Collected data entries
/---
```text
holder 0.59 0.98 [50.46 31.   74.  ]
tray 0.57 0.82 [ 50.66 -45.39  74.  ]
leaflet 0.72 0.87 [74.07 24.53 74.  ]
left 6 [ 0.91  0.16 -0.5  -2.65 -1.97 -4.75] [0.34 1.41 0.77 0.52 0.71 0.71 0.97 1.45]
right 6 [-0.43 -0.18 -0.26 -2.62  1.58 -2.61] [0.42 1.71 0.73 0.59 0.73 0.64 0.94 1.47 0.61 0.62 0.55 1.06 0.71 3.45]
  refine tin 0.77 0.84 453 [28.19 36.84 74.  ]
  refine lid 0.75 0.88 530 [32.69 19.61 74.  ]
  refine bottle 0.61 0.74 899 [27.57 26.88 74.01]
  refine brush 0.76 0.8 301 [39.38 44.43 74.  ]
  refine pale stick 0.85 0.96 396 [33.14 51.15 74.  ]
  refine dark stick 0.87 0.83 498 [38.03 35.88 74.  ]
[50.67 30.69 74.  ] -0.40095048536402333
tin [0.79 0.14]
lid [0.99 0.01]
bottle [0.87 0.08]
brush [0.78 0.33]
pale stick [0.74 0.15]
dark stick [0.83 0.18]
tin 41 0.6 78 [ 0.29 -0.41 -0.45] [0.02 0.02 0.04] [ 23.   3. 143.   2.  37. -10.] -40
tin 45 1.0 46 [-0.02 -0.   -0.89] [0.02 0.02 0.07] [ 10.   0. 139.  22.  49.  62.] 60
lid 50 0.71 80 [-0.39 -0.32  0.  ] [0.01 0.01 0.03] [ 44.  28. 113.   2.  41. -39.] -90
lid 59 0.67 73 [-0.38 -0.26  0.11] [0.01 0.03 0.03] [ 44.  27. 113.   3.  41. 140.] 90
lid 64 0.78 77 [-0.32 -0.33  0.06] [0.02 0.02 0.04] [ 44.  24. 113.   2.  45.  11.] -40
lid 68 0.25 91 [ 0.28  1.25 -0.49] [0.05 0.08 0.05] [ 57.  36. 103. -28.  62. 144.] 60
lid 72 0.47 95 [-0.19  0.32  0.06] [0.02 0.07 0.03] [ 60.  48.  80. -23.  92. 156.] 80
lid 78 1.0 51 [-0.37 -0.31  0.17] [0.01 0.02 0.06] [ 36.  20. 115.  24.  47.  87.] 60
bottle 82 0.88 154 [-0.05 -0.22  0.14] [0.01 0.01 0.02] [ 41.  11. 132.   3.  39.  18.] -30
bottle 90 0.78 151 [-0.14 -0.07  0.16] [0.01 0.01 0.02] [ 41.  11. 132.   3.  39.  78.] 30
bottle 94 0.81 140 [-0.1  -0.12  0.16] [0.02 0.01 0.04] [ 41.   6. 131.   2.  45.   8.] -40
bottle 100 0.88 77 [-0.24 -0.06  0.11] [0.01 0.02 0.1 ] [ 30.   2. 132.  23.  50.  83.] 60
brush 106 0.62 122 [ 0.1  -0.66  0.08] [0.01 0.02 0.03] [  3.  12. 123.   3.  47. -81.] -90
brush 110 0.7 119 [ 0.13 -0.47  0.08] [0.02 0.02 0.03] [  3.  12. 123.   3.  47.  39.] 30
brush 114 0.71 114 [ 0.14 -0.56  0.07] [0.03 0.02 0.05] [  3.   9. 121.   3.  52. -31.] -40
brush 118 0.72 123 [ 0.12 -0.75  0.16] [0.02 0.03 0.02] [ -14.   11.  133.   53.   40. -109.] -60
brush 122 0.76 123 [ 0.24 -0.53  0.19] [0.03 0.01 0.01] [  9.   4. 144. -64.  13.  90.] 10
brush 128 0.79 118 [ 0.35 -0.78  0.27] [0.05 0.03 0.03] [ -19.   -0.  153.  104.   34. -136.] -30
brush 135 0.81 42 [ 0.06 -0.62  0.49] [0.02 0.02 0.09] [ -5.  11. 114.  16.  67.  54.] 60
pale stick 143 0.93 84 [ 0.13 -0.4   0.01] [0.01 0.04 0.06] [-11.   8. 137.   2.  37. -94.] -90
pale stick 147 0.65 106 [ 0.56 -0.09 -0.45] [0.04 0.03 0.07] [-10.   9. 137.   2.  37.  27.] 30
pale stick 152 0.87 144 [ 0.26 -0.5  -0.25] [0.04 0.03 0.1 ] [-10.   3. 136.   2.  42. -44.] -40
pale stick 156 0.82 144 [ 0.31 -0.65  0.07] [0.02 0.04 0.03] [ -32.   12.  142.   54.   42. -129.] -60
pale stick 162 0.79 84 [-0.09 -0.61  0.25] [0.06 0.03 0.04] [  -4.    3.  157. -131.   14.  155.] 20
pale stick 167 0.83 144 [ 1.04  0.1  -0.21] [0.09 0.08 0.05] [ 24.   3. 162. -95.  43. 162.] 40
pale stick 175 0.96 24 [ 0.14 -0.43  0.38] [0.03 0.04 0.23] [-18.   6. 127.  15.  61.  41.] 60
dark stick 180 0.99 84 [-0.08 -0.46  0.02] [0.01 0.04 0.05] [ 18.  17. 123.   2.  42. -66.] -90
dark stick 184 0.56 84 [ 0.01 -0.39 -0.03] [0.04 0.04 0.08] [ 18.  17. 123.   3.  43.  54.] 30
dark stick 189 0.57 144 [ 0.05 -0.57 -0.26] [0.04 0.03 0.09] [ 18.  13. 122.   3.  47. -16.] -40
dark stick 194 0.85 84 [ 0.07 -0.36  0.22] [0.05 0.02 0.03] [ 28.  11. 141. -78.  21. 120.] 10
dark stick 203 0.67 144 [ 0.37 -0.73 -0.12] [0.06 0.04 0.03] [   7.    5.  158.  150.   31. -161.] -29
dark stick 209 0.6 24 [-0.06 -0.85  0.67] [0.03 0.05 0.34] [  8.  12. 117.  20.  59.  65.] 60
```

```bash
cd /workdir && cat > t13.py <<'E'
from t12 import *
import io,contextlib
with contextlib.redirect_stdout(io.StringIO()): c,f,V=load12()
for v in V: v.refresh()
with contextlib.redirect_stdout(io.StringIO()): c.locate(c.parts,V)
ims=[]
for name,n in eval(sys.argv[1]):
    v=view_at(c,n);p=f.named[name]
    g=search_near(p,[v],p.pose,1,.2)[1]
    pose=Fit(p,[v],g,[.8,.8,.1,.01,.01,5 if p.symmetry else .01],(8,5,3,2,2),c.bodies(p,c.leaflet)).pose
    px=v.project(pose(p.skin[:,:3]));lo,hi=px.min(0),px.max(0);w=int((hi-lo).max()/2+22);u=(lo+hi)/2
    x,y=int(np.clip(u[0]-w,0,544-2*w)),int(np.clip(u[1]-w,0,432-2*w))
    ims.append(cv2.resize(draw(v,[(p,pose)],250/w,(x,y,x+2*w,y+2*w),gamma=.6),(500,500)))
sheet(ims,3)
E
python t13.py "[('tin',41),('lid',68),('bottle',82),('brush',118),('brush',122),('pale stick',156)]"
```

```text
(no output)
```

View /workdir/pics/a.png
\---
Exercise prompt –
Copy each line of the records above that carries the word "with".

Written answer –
with contextlib.redirect_stdout(io.StringIO()): c,f,V=load12()
with contextlib.redirect_stdout(io.StringIO()): c.locate(c.parts,V)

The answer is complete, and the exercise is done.